The ability to delay functional decline may therefore become an increasingly important outcome measure in future GA studies.

Understanding IZERVAY and the GATHER Clinical Program

IZERVAY is an intravitreal complement inhibitor approved for the treatment of geographic atrophy in:

• The United States
• Australia
• Macau
• Japan (conditional approval)

The therapy was evaluated in two pivotal Phase 3 studies:

• GATHER1
• GATHER2

Both trials were randomized, double-masked, sham-controlled studies evaluating monthly 2 mg intravitreal administration in patients with GA secondary to AMD.

Combined, the studies included more than 700 patients.

The Expanding Geographic Atrophy Treatment Landscape

The geographic atrophy market has evolved rapidly in recent years as complement-targeting therapies emerge for a disease that previously lacked approved treatment options.

Preserving retinal tissue and slowing lesion expansion remain central therapeutic objectives, but newer analyses are increasingly focusing on real-world functional outcomes such as:

• Driving ability
• Reading performance
• Daily independence
• Vision-related quality of life

The latest IZERVAY data reflects this broader shift toward measuring meaningful patient-centered outcomes alongside anatomical endpoints.

Conclusion

The new ARVO 2026 findings suggest that IZERVAY may help delay functional vision decline in patients with geographic atrophy, including reducing the risk of losing driving eligibility over time.

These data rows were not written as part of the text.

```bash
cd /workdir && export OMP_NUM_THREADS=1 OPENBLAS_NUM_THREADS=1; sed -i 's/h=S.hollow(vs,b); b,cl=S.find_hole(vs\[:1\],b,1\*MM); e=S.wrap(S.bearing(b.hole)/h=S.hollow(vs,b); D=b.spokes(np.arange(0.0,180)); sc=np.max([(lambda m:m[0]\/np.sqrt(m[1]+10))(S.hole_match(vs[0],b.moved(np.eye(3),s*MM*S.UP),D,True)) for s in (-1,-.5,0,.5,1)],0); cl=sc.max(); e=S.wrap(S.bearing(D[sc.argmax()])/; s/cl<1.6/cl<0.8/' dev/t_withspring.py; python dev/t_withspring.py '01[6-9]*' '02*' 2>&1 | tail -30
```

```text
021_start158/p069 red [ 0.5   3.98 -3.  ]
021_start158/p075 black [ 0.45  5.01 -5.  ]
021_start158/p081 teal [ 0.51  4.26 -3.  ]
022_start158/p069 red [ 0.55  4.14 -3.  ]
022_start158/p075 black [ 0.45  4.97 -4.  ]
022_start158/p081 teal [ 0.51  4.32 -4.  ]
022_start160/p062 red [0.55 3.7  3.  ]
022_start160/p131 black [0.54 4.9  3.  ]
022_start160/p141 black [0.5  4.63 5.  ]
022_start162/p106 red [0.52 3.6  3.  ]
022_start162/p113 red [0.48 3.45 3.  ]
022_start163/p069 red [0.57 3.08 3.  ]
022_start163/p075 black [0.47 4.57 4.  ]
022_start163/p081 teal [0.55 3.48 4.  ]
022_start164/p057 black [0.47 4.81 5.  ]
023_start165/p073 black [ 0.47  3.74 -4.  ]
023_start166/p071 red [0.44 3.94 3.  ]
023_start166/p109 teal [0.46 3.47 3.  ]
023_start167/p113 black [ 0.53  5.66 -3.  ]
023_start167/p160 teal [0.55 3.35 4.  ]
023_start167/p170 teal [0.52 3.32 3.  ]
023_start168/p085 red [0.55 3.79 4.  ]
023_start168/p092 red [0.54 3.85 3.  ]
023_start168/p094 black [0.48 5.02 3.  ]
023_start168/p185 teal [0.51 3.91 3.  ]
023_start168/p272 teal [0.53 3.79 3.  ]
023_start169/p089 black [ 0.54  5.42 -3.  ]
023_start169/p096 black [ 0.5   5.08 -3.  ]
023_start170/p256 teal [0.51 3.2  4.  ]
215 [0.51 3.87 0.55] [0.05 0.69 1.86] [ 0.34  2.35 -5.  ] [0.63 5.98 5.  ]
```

Combined with encouraging long-term safety and lesion-growth data from the GATHER2 extension study, the results further strengthen the growing body of evidence supporting complement inhibition as a viable strategy for slowing GA progression.

As longer-term studies continue, preserving independence and daily functioning may become just as important as slowing retinal degeneration itself.